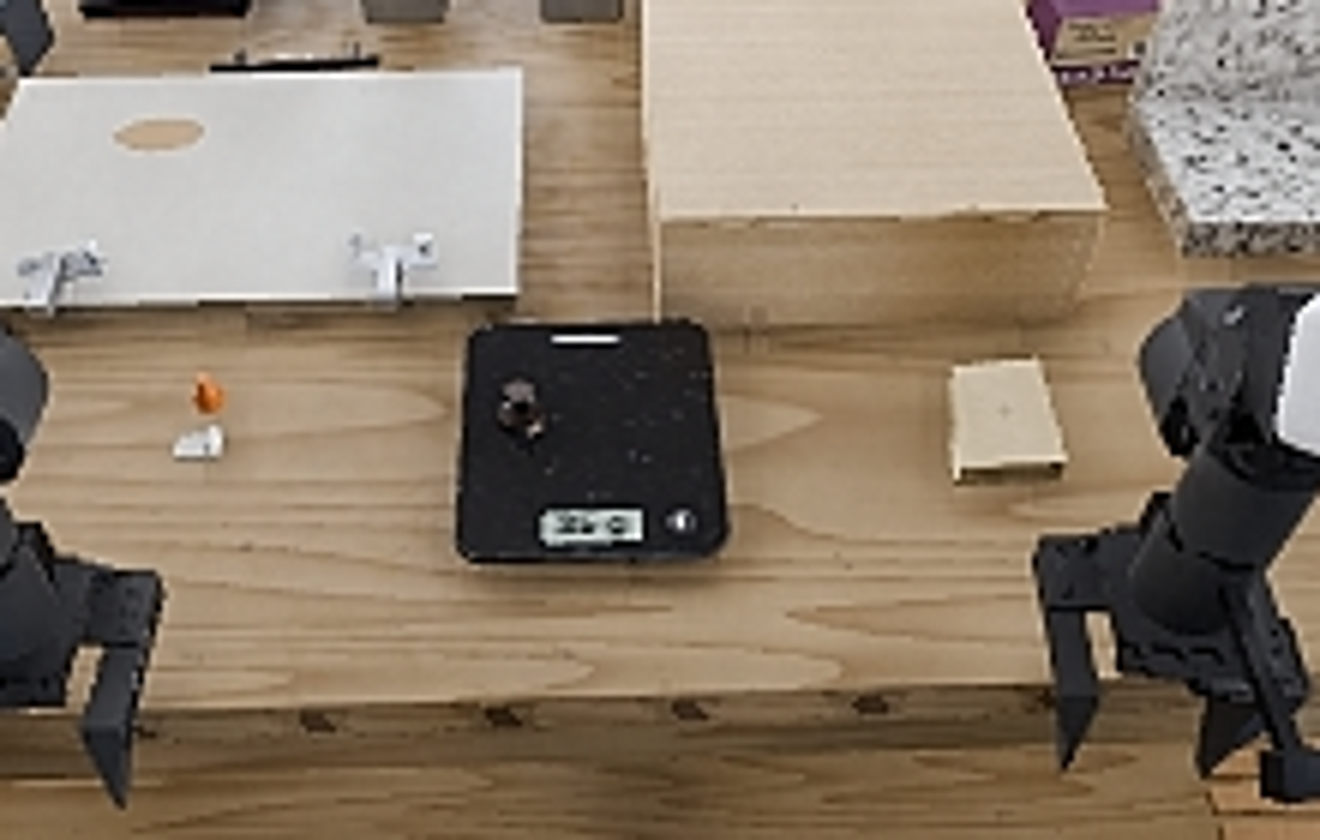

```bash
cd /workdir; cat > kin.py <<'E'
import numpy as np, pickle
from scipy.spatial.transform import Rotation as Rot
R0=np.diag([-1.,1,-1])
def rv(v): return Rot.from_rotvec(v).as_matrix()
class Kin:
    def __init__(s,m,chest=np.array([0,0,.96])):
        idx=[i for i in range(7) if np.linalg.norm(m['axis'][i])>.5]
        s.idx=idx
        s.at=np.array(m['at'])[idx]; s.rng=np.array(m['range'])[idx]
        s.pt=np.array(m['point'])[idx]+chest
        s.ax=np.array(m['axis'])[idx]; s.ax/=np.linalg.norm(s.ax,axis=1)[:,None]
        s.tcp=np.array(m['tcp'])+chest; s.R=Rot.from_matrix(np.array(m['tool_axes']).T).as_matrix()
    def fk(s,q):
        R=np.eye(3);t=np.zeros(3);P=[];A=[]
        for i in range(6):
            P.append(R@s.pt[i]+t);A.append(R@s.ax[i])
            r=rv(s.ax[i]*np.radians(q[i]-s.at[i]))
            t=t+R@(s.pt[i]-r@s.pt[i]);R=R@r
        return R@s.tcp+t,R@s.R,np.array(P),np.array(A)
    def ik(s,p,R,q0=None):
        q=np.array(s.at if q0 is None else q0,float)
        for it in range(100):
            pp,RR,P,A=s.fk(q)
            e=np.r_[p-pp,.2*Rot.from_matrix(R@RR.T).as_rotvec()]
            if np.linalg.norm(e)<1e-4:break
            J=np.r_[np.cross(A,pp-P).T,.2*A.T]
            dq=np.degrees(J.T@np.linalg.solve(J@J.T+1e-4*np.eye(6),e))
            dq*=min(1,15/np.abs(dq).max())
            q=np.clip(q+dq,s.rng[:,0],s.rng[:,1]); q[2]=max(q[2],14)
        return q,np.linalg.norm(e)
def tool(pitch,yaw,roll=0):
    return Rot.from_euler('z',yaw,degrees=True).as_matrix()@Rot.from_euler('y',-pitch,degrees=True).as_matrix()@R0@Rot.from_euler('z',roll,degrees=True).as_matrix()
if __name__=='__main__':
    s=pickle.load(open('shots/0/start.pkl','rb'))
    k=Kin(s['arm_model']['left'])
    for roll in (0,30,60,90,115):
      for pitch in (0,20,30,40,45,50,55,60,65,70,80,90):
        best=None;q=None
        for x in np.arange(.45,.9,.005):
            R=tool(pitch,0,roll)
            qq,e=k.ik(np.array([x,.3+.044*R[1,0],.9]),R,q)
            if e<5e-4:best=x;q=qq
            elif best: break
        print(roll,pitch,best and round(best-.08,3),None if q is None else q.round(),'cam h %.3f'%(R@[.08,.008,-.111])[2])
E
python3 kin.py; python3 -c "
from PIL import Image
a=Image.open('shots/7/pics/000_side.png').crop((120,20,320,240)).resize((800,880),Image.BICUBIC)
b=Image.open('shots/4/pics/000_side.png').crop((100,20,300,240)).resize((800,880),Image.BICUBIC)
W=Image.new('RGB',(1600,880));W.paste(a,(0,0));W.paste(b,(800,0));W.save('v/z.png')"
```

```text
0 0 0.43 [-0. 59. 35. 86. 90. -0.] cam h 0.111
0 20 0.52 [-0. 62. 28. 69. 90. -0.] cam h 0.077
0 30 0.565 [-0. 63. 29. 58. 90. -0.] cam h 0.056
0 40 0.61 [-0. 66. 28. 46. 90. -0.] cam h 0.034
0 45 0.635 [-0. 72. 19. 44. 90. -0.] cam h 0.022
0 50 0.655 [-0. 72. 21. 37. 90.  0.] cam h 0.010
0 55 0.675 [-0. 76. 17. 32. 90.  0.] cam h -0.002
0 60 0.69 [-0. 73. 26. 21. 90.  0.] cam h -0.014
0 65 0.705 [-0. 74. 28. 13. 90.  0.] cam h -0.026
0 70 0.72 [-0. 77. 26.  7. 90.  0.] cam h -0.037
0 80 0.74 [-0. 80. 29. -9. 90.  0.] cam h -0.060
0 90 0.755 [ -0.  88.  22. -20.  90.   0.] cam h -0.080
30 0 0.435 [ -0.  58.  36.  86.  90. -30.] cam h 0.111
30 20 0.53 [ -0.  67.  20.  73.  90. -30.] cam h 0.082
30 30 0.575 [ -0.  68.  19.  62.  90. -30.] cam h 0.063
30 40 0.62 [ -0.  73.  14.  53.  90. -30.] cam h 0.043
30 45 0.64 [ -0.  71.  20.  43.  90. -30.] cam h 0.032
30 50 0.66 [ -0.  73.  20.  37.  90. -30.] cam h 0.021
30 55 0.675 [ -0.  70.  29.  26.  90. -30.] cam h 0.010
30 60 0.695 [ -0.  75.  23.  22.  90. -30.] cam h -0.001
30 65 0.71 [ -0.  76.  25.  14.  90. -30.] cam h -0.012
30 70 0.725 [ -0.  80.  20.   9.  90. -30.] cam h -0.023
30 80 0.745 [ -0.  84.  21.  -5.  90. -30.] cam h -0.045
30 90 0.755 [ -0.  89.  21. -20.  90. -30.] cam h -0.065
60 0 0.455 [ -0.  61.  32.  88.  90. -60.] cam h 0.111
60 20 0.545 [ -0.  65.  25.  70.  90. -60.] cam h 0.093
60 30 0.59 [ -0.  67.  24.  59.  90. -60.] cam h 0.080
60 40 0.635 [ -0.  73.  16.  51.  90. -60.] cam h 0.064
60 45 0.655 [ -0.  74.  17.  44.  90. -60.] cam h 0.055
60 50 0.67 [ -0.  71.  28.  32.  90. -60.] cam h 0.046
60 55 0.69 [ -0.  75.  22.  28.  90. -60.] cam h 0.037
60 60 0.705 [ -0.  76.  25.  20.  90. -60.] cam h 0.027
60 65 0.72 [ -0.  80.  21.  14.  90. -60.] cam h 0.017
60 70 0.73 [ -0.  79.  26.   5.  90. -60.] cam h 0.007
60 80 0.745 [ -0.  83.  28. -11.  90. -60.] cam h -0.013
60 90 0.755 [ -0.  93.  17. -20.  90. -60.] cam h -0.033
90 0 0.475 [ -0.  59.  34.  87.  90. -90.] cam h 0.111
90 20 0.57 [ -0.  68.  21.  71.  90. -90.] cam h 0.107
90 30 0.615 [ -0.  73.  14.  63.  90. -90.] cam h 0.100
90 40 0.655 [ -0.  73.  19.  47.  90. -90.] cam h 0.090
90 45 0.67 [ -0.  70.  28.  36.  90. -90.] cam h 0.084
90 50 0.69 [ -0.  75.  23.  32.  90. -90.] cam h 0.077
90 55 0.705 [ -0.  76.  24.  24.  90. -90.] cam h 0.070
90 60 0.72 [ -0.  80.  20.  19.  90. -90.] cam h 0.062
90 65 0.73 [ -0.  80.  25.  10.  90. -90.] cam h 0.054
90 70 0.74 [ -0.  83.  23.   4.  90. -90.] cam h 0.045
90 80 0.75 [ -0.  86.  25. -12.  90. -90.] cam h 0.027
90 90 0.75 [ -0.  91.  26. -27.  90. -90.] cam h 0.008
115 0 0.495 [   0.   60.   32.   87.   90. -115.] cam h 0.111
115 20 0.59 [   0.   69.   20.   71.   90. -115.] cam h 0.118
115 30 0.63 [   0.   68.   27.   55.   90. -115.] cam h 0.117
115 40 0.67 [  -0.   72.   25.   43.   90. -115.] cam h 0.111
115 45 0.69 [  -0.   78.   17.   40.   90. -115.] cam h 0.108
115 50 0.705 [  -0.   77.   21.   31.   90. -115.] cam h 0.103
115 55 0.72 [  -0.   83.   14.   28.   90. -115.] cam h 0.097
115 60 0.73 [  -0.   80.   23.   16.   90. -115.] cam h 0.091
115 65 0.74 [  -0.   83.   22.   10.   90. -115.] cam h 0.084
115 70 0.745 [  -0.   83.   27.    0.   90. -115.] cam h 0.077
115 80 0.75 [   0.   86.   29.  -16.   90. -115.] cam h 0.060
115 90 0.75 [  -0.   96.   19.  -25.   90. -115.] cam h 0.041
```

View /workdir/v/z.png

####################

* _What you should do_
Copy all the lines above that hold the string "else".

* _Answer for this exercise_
        q=np.array(s.at if q0 is None else q0,float)
        print(roll,pitch,best and round(best-.08,3),None if q is None else q.round(),'cam h %.3f'%(R@[.08,.008,-.111])[2])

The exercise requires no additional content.